The doctor said that he witnessed the process by which high-ranking people in China and paying clients from abroad procure organs for transplantation.

“A senior official from Kazakhstan wanted a kidney transplant at the People's Liberation Army General Hospital," he said. "Within a month, a kidney transplant had been successfully performed, then he went back to Kazakhstan.”

China’s former organ transplant chief Jiefu Huang is cited in the UK-based medical journal The Lancet in 2011 as saying that about 65 per cent of transplants in China use organs from deceased donors, more than 90 per cent of whom were executed prisoners.

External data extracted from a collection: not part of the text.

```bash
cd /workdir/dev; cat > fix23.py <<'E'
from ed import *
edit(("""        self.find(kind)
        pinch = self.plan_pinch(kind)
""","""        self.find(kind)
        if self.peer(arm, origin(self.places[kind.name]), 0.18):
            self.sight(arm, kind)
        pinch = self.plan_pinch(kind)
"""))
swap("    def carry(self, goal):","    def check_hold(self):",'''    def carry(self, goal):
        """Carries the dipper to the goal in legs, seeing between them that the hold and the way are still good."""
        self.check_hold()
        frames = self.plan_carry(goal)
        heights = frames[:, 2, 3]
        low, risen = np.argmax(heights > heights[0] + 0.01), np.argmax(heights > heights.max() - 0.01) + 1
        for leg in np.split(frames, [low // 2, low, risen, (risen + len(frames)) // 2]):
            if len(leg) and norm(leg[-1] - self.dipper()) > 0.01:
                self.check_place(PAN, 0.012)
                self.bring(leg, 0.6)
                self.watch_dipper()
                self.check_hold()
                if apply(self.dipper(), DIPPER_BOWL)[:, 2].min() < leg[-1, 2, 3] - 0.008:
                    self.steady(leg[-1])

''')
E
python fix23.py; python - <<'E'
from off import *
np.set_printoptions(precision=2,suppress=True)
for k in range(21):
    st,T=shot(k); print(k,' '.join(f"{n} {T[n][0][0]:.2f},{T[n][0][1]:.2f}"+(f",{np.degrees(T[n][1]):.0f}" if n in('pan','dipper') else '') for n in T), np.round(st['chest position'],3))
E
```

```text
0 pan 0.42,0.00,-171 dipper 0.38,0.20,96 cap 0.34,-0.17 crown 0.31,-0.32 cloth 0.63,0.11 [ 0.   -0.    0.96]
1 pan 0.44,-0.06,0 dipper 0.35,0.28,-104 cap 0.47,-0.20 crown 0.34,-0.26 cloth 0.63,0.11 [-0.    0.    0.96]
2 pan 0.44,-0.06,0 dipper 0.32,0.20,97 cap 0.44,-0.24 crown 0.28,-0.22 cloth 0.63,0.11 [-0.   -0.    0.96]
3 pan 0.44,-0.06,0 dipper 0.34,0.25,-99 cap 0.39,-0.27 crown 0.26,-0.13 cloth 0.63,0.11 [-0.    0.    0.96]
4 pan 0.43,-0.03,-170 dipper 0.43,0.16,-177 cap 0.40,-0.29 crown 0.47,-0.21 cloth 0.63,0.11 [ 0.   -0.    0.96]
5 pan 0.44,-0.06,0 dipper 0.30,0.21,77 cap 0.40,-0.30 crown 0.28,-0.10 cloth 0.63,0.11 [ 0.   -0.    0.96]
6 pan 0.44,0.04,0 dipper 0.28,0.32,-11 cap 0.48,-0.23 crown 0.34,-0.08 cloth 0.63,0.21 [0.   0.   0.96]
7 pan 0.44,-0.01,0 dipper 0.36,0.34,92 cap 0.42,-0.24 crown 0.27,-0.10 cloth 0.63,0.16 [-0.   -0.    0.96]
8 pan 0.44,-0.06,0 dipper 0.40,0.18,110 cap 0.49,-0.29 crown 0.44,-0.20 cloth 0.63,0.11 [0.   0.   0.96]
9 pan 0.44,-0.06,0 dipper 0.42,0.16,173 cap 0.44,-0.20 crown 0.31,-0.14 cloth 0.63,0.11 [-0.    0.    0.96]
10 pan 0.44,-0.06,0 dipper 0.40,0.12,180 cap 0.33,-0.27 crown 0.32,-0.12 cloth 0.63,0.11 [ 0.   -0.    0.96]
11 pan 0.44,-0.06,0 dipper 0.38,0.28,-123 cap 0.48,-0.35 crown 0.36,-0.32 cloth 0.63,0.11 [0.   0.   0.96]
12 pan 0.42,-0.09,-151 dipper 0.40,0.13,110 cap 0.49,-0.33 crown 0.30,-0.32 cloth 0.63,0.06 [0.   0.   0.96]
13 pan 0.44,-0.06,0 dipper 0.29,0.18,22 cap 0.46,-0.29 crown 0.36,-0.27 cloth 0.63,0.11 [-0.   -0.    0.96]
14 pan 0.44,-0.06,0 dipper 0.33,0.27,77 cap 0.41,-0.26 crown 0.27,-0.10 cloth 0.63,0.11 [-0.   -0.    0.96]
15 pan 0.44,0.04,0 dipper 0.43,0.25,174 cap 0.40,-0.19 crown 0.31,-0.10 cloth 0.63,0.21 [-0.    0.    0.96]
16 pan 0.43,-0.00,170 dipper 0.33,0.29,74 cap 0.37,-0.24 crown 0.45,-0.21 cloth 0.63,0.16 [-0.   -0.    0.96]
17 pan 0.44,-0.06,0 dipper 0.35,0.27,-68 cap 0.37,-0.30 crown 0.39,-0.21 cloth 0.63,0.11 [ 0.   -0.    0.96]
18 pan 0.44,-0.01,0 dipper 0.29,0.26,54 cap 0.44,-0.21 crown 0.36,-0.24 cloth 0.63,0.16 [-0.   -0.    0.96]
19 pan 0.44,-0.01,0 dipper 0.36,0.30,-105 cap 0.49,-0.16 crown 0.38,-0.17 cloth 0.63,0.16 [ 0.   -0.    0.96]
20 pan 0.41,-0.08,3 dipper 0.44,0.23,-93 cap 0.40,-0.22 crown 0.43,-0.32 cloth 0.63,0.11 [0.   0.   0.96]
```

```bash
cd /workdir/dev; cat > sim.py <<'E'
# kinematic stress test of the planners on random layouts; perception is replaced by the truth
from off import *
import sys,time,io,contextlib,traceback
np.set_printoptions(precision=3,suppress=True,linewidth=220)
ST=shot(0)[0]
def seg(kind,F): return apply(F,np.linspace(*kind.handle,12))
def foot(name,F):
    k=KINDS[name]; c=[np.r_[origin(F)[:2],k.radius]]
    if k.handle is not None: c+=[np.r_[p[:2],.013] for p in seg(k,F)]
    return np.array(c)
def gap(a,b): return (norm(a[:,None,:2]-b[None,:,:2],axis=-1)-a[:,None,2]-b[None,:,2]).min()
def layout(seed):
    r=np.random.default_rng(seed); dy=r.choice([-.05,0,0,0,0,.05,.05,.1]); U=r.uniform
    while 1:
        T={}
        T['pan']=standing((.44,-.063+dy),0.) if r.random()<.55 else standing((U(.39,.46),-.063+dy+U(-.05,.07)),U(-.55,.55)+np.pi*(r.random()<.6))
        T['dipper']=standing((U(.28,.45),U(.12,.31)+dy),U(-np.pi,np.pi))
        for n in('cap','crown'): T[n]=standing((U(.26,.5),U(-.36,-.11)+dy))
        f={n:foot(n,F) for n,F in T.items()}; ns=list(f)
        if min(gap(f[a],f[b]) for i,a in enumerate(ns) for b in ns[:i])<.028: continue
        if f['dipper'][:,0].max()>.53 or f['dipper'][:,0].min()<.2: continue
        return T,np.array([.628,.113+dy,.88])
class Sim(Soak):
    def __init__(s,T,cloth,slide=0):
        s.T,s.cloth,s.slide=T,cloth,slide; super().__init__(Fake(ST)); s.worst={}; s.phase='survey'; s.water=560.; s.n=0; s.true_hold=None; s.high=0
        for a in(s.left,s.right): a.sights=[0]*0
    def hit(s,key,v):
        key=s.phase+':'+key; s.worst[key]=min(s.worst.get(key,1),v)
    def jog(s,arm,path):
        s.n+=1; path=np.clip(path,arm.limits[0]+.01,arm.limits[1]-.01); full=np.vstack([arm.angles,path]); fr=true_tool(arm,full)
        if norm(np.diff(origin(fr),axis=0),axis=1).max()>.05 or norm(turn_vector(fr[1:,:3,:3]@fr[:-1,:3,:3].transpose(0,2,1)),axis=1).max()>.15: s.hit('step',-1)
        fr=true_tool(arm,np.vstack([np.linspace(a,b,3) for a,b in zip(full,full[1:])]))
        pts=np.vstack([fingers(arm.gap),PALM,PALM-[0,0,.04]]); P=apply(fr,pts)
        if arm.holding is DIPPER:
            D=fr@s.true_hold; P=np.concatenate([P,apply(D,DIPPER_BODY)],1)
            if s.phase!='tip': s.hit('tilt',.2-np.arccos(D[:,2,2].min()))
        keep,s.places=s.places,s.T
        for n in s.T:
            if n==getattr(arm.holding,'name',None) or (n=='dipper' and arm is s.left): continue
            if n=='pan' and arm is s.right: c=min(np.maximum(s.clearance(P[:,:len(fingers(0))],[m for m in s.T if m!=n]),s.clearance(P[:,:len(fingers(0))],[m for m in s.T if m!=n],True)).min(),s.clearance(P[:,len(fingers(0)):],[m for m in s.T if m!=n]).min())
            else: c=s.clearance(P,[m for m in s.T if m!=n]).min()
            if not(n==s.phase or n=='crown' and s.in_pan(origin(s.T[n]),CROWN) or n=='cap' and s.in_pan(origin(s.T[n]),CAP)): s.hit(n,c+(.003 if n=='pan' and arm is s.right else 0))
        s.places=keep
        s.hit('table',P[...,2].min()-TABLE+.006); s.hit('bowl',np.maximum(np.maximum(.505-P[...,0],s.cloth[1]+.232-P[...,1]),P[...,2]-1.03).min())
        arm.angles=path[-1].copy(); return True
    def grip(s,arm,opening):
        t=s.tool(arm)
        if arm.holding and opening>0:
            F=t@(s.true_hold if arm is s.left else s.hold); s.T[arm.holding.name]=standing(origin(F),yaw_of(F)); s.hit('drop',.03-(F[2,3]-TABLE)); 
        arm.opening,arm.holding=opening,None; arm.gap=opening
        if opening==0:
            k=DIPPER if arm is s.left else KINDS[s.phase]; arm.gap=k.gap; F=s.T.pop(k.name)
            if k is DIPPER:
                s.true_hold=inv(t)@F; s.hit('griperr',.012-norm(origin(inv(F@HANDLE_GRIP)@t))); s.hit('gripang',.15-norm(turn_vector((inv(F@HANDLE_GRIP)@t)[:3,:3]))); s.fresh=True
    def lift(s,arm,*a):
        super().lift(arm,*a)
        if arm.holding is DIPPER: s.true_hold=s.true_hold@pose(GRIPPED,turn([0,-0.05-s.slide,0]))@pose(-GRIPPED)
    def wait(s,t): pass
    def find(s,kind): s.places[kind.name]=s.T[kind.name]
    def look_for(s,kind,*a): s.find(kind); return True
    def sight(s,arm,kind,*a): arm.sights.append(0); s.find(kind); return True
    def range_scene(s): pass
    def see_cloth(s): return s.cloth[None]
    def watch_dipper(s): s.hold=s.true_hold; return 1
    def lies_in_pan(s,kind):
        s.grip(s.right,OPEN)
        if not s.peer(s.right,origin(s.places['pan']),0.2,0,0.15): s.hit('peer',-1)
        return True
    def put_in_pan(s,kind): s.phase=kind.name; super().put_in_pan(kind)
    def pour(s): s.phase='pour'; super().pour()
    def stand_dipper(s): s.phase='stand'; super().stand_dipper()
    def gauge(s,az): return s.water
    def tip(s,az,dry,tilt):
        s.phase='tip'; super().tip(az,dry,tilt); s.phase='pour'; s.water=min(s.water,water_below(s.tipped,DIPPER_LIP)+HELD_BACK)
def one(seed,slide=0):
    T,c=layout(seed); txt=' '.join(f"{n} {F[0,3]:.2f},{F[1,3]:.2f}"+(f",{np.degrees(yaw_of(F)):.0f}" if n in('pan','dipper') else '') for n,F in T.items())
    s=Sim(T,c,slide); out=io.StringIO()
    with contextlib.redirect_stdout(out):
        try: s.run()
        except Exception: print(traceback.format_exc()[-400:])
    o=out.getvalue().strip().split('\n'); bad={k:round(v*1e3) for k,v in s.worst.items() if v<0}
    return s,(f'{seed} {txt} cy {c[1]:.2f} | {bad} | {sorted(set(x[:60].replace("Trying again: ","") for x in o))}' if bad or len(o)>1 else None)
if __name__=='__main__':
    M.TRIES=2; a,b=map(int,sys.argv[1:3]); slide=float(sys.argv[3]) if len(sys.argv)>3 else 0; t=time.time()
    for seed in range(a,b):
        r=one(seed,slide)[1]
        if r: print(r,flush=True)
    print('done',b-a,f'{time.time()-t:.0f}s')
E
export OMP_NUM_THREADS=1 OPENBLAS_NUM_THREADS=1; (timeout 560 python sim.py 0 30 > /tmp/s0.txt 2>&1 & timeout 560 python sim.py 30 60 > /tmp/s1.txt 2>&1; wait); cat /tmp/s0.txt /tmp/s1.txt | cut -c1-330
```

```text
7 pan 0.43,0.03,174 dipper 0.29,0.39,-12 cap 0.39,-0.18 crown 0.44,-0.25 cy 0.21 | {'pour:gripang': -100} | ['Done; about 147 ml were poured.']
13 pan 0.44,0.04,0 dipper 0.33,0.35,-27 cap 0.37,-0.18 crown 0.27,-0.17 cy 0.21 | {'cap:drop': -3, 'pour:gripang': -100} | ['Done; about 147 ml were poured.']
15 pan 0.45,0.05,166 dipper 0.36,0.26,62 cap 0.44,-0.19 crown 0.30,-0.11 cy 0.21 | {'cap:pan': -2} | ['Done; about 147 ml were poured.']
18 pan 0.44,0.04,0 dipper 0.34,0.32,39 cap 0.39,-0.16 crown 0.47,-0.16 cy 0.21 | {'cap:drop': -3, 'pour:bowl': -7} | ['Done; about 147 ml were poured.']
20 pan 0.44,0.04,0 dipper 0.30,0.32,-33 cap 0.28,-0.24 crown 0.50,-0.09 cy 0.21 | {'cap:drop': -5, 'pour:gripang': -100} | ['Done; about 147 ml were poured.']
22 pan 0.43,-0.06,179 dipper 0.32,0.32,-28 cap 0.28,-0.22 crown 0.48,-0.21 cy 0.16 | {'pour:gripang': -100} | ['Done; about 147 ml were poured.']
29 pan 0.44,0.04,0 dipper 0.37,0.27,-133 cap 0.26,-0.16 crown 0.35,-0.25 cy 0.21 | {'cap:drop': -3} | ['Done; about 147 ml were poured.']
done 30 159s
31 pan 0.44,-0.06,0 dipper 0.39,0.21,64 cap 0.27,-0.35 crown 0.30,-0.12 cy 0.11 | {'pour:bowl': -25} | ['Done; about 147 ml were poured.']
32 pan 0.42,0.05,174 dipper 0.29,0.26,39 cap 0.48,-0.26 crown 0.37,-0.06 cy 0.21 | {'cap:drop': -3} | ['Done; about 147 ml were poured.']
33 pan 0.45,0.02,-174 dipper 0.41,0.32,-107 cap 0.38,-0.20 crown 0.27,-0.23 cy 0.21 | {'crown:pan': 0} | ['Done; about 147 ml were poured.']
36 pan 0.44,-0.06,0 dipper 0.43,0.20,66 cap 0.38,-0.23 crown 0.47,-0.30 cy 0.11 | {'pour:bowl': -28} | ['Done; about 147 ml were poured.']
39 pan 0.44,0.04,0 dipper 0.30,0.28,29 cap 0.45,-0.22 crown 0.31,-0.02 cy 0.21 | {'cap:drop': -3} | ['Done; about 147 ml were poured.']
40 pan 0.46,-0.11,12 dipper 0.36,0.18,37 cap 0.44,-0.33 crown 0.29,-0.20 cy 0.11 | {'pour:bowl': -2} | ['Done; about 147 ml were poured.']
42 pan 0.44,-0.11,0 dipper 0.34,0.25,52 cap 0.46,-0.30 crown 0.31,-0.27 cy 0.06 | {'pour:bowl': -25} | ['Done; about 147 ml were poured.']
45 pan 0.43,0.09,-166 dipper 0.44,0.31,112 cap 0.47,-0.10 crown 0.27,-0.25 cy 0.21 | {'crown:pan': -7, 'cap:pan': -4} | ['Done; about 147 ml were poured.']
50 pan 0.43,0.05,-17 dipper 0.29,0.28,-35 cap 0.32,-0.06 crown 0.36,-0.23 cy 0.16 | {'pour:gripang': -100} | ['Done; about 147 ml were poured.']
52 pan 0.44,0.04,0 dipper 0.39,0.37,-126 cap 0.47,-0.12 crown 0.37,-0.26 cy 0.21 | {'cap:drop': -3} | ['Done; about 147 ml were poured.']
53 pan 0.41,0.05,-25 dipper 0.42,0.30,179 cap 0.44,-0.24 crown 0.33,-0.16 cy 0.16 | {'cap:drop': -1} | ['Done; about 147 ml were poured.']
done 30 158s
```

A 2022 study in the American Journal of Transplantation found evidence in 71 cases of “executions by organ removal” from prisoners, noting that “the removal of the heart during organ procurement must have been the proximate cause of the donor’s death.”

China is one of the world's leading countries for death sentences, but the exact number of executions is a state secret guarded by the ruling Communist Party of China.

Jiefu publicly admitted that organs transplanted in China still come mostly from death row prisoners, although this practice was banned after the Human Organ Donation Management Centre was set up in 2012.

Torsten Trey, founder and executive director of Doctors Against Forced Organ Harvesting, said the latest rules were unlikely to do much to stop illegal organ trade in China.

“The new regulations do not address the issue of transparent access to organ donors," Trey said. “Simply enacting new regulations without a system of verifiability for its enforcement ... really doesn't amount to a whole lot.”

Instead, he calls for a system based on World Health Organisation guidelines that insist on traceability of individual organs through a transparent donation process that is open to scrutiny, including instant access for inspection teams to carry out spot checks.